Moody's - CME Group Inc. (CME, Aa3 stable) and Cboe Global Markets, Inc. (Cboe, Baa1 positive) recent launch of Bitcoin Futures contracts is not anticipated to affect the creditworthiness of either entity, owing to strong risk management at central counterparty clearing houses (CCPs), low futures' volumes and the futures' exchanges conservative approach to managing Bitcoin exposure, Moody's Investors Service says in a new report.
The price volatility of Bitcoin presents risk management challenges for CCPs which makes it more difficult to close out a defaulting clearing member's exposures. To manage this risk, both CME and Cboe set relatively high margins for Bitcoin futures trades to mitigate counterparty exposure, and have increased margin requirements from those they first presented to regulators in October 2017.
"We expect the CME and Cboe to make conservative adjustments to these margins in response to changing market conditions -- namely, a sudden rise in the volatility of Bitcoin prices -- as a risk and credit control measure," Moody's Analyst Fadi Abdel Massih says.
Risk is contained for retail brokers as well. The firms that offer the products, such as TD Ameritrade Holding Corporation (TD Ameritrade, A2 stable) and E*TRADE Financial Corp. (E*TRADE, Baa3 review for upgrade) maintain conservative policies and margining to account for Bitcoin's high price volatility.

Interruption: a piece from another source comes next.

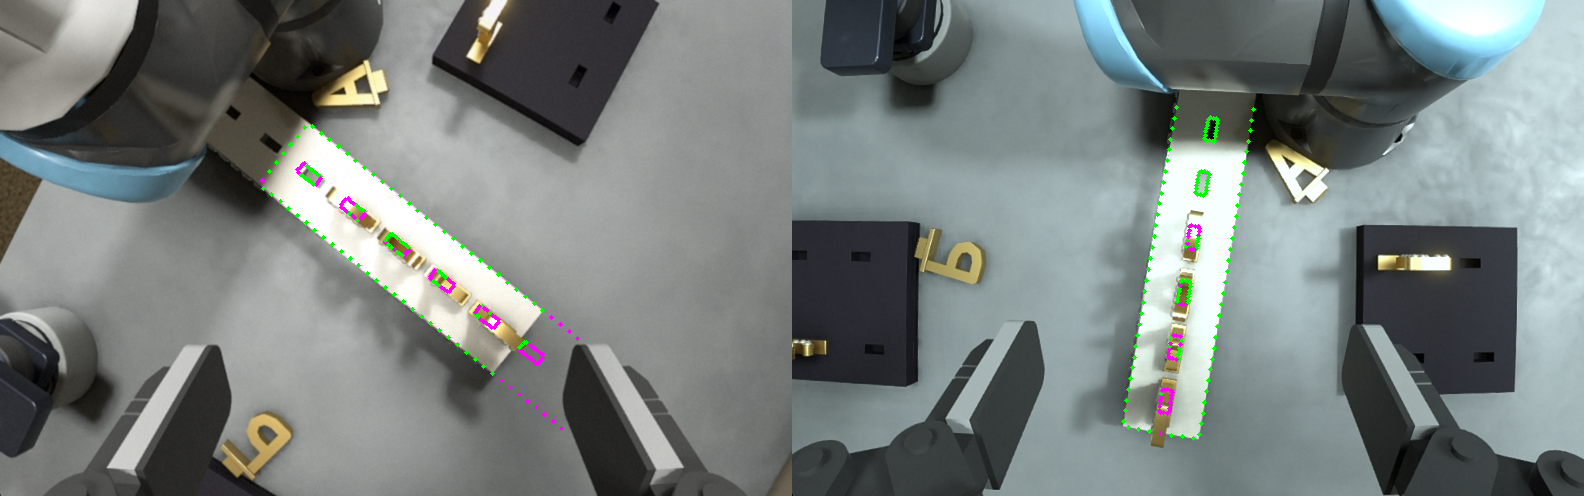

The cautious approach from retail brokers includes pre-qualification for customers to trade Bitcoin futures as well as an adherence to high margins. This risk management tool protects the brokers' exposure at the clearing house in a scenario where a customer defaults on a position.
"The margin that a broker requires from its customers is typically at least 10% more than the margin required by the clearing house from the broker, an important risk mitigation," Massih says.
However, operational risk is introduced to the underlying price of future contracts due to the use of unseasoned cryptocurrency spot exchanges. CME and Cboe use different methodologies to determine the reference rate for Bitcoin futures, and they both rely for price discovery on newly established cryptocurrency exchanges that have historically lacked meaningful regulatory oversight.